Another privacy issue is due to RFID's support for a singulation
(anti-collision) protocol. This is the means by which a reader
enumerates all the tags responding to it without them mutually
interfering. The structure of the most common version of this
protocol is such that all but the last bit of each tag's serial
number can be deduced by passively eavesdropping on just the
reader's part of the protocol. Because of this, whenever RFID
tags are near to readers, the distance at which a tag's signal
can be eavesdropped is irrelevant; what counts is the distance
at which the much more powerful reader can be received. Just
how far this can be depends on the type of the reader, but
in the extreme case some readers have a maximum power output
(4 W) that could be received from tens of kilometres away.
The potential for privacy violations with RFID was demonstrated
by its use in a pilot program by the Gillette Company, which
conducted a "smart shelf" test at a Tesco in Cambridge.
They automatically photographed shoppers taking RFID-tagged
safety razors off the shelf, to see if the technology could
be used to deter shoplifting. (http://www.smalltimes.com/document_display.cfm?document_id=5363)
In January 2004 a group of privacy advocates was invited
to METRO "Future Store" in Germany, where a RFID
pilot project was implemented. It was uncovered by accident
that METRO "Payback" customer loyalty cards contained
RFID tags with customer IDs, the fact that was not disclosed
either to customers receiving the cards, or this group of
privacy advocates. This happened despite assurances of METRO
that no customer identification data was tracked and all RFID
usage was clearly disclosed. (http://www.spychips.com/metro/overview.html)
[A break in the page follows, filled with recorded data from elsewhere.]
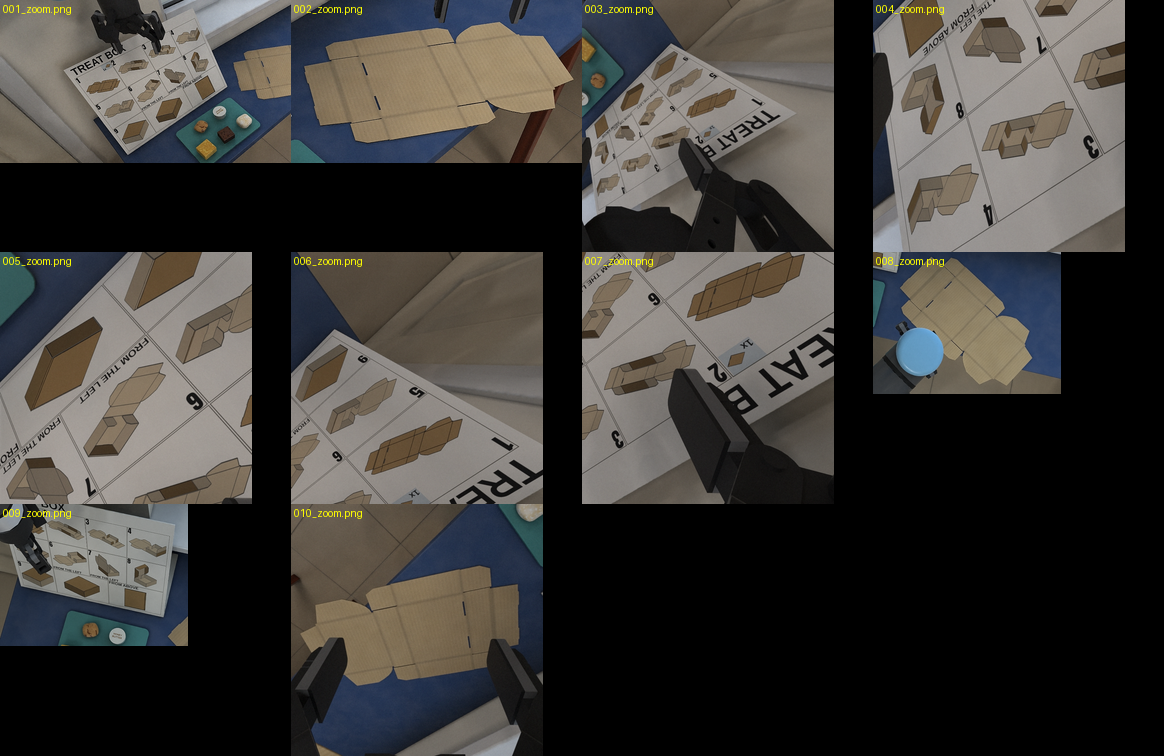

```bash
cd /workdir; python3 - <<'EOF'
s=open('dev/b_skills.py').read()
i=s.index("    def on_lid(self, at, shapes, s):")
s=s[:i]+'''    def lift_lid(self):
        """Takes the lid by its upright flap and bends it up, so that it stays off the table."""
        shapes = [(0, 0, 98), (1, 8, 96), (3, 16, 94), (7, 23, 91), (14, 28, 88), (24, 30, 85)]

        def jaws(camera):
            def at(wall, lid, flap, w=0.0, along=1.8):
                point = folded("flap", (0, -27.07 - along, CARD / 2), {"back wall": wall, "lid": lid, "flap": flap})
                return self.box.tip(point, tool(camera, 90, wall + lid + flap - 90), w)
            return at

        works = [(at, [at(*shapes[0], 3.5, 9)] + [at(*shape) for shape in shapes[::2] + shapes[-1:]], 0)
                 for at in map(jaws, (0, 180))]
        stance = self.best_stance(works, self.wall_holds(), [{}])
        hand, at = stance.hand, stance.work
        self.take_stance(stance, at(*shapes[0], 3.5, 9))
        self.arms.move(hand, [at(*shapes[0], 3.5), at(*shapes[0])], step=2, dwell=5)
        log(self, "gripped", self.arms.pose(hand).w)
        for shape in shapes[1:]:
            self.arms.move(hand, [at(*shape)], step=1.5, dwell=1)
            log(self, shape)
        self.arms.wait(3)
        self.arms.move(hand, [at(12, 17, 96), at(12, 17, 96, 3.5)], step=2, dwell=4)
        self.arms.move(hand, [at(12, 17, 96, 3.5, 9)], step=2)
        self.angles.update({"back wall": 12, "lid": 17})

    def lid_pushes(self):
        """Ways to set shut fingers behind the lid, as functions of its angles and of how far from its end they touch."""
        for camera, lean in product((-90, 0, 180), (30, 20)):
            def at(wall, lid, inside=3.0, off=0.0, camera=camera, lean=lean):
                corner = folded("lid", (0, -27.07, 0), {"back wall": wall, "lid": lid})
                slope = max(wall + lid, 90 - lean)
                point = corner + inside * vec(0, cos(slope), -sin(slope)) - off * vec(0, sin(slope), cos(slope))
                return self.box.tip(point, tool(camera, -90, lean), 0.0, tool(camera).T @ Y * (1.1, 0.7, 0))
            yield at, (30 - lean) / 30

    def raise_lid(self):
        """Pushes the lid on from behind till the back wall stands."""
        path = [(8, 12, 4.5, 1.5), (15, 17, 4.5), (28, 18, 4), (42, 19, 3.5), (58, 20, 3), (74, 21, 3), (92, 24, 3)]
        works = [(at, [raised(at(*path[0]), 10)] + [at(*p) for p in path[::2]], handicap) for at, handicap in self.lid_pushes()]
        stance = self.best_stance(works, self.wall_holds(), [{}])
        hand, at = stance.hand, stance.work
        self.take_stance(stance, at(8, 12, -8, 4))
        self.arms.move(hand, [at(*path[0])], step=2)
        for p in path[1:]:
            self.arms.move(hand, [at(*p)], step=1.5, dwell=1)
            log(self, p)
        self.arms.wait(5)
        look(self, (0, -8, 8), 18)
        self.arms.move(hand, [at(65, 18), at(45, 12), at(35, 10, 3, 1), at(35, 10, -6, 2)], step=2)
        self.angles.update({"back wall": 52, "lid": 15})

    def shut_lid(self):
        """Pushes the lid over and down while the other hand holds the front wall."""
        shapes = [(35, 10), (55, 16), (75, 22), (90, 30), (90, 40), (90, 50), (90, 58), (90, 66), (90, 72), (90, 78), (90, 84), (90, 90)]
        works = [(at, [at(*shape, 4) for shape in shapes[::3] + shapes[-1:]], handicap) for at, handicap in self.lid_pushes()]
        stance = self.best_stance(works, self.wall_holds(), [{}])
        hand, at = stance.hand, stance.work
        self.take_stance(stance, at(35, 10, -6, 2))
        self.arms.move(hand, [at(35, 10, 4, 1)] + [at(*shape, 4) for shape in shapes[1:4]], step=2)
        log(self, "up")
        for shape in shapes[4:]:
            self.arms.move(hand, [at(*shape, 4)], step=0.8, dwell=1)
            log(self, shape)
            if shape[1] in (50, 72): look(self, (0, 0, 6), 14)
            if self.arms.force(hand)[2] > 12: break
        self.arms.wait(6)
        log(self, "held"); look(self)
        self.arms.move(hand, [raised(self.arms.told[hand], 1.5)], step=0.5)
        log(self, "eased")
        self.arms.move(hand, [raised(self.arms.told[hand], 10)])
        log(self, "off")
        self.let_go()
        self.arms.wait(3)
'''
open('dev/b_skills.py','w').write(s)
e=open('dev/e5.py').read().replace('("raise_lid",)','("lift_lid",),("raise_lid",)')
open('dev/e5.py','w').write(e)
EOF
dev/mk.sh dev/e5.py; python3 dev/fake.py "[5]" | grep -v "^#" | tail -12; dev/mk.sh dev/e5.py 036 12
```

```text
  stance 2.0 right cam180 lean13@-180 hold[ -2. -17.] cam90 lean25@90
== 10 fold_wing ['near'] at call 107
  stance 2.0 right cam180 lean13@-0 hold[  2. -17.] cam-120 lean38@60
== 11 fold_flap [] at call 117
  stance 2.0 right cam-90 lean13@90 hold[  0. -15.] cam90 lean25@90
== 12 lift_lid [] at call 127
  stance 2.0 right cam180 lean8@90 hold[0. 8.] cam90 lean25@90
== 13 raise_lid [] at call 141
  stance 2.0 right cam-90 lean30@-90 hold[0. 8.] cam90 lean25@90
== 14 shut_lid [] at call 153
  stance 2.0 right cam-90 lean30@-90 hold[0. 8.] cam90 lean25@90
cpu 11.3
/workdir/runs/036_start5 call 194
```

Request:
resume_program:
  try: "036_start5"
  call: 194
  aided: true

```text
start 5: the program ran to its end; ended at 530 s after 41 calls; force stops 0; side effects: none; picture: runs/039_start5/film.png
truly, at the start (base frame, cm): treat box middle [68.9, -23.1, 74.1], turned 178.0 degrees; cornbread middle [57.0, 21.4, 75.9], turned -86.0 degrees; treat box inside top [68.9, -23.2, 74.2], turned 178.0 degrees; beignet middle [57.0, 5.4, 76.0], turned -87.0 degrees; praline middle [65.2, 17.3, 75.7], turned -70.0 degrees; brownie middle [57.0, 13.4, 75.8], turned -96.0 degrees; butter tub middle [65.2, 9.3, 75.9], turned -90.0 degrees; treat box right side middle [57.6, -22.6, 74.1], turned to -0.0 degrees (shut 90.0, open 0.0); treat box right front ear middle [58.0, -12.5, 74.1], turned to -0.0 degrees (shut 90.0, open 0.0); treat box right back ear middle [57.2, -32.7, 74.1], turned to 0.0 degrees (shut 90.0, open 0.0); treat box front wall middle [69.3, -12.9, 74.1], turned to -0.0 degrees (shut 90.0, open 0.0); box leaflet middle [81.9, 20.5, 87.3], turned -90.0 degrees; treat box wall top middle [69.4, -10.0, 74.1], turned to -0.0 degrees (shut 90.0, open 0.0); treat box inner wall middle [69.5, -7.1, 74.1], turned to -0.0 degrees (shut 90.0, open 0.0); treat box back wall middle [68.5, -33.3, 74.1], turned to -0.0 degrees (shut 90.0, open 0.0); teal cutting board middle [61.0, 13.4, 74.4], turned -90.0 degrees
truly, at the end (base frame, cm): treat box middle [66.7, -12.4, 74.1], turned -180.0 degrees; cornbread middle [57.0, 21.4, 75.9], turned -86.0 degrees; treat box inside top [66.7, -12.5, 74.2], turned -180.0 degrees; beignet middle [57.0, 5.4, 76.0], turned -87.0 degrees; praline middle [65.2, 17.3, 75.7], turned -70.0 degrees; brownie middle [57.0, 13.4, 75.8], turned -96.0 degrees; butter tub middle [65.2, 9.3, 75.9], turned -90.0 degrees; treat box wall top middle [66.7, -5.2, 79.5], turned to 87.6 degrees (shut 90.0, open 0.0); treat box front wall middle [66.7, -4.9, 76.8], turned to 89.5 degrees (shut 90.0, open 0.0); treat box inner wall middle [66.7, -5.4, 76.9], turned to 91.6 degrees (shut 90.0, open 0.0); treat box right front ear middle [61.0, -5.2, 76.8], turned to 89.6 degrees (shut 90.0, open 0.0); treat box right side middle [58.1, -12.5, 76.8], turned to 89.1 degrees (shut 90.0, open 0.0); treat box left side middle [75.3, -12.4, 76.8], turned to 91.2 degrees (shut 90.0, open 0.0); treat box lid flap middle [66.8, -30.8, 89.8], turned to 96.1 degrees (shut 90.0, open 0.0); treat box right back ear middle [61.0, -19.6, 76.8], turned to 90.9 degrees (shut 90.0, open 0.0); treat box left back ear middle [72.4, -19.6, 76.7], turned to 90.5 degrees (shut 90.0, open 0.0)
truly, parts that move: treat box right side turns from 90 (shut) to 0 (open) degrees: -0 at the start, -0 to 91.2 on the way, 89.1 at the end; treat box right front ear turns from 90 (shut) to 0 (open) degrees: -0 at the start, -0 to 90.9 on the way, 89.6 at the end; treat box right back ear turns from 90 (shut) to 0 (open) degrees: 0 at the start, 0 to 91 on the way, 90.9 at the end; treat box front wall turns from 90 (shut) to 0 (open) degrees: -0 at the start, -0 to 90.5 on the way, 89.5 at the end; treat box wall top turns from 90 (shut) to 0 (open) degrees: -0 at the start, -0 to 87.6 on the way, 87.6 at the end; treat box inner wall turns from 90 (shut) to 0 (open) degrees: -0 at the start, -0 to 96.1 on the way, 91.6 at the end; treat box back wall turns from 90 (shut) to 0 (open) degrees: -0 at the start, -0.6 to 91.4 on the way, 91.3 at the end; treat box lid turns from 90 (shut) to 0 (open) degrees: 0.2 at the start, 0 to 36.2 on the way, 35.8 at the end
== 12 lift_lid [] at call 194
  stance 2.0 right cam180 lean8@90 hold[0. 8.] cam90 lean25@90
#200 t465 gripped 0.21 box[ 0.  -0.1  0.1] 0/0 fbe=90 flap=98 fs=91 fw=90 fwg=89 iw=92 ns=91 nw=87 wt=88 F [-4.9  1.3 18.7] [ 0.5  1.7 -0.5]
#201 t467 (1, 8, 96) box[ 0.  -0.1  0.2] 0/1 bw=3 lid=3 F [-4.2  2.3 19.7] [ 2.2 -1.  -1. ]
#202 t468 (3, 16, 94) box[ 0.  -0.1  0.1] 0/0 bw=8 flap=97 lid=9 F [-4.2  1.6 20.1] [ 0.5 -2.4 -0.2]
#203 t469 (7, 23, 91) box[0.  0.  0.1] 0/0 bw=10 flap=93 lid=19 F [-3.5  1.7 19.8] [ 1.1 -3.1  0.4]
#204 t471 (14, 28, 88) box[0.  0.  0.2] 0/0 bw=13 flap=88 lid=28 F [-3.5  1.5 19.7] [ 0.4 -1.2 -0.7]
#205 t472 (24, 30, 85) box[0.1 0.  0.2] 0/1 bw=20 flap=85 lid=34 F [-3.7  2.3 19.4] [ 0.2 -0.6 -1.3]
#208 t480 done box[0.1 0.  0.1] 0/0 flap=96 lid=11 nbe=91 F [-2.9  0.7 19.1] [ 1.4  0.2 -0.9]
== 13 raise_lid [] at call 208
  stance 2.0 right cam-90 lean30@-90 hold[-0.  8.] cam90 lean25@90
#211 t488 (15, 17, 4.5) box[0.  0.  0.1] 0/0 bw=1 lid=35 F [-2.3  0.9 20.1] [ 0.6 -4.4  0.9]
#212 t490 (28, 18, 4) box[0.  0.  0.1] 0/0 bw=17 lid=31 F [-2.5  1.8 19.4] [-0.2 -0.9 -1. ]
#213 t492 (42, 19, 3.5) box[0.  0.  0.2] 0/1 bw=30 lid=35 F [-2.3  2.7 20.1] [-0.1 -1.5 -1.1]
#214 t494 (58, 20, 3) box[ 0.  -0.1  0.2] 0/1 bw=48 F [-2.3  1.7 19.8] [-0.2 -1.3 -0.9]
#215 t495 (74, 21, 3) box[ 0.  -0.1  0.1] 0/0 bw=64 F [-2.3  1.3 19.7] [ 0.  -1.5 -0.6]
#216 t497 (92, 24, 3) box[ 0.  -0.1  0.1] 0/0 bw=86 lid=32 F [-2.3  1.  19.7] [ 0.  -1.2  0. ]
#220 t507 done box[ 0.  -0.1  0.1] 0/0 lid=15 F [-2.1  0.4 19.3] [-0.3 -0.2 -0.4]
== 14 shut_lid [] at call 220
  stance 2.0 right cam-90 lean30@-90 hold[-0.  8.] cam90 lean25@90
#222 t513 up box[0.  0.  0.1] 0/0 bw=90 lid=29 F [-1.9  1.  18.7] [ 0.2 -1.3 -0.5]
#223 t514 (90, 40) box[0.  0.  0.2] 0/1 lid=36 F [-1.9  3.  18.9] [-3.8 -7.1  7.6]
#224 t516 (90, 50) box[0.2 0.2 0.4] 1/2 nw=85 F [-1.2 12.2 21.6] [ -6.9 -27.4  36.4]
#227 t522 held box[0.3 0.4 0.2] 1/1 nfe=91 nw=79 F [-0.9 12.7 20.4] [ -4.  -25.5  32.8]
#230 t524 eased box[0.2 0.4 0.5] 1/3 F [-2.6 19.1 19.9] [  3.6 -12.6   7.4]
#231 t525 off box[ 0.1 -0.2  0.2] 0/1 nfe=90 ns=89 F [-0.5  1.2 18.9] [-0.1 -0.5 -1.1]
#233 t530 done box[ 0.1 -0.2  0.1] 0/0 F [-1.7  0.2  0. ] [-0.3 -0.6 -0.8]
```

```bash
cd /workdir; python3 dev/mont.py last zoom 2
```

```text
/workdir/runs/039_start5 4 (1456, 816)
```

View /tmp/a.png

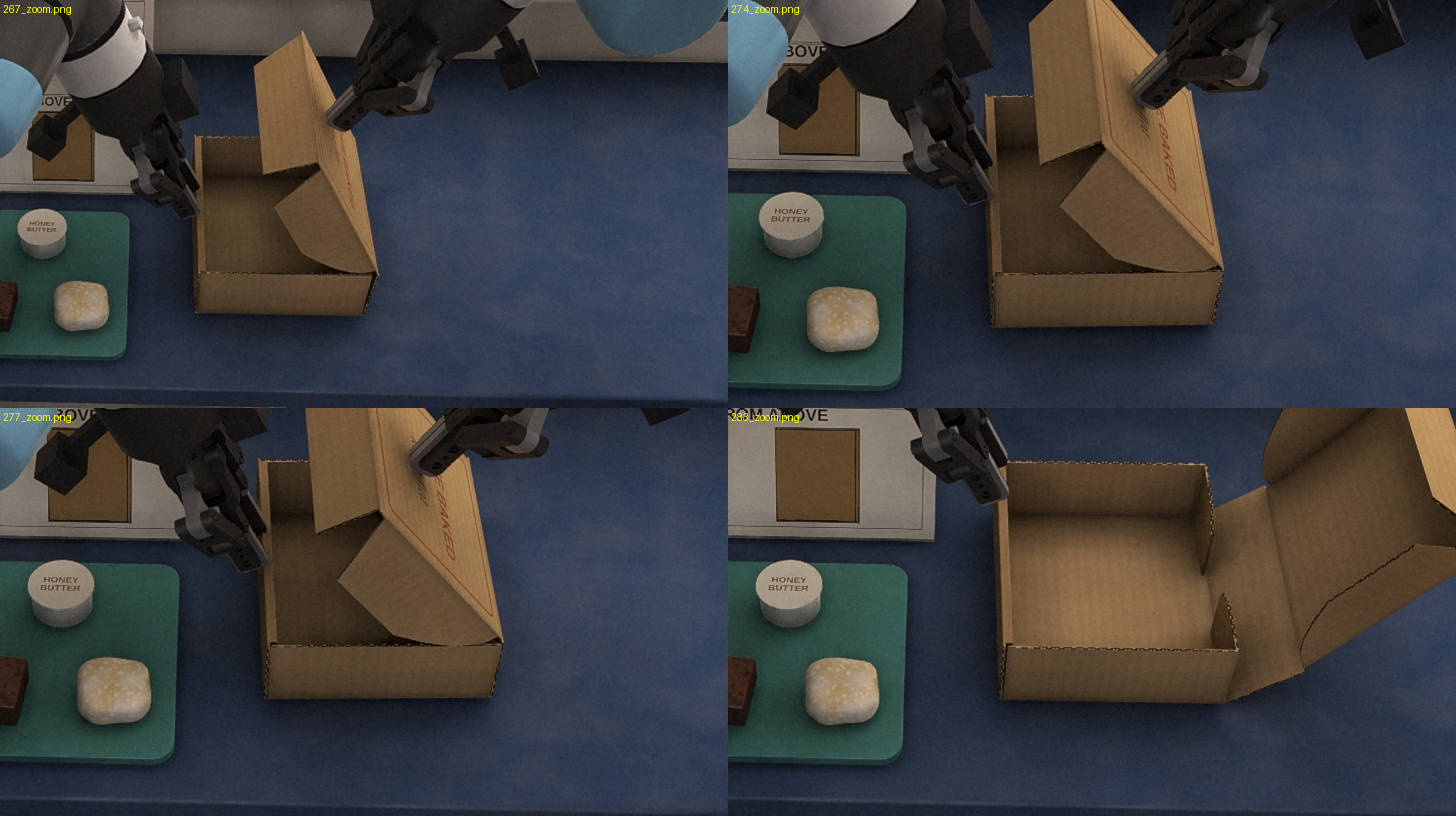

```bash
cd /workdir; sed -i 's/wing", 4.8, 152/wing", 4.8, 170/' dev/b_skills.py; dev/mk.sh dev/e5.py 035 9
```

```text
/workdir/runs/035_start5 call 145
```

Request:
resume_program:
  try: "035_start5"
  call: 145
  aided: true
The controversy was furthered by the accidental exposure
of a proposed Auto-ID consortium public relations campaign
that was designed to "neutralize opposition" and
get consumers to "resign themselves to the inevitability
of it" whilst merely pretending to address their concerns.
(http://www.spychips.com/press-releases/security_gaffe.html)
The standard proposed by EPCglobal includes privacy-related
guidelines for the use of RFID-based EPC. These guidelines
(http://www.epcglobalinc.org/public_policy/public_policy_guidelines.html)
include the requirement to give consumers clear notice of
the presence of EPC and to inform them of the choice that
they have to discard, disable or remove EPC tags. These guidelines
are non-binding, and only partly meet the joint position statement
(http://www.spychips.com/jointrfid_position_paper.html)
of 46 multi-national consumer rights and privacy groups.
In 2004, Lukas Grunwald released a computer program RFDump
which with suitable hardware allows reading and reprogramming
the metadata contained in an RFID tag, although not the unchangeable
serial number built into each tag. He said consumers could
use this program to protect themselves, although it would
also have significant malicious uses.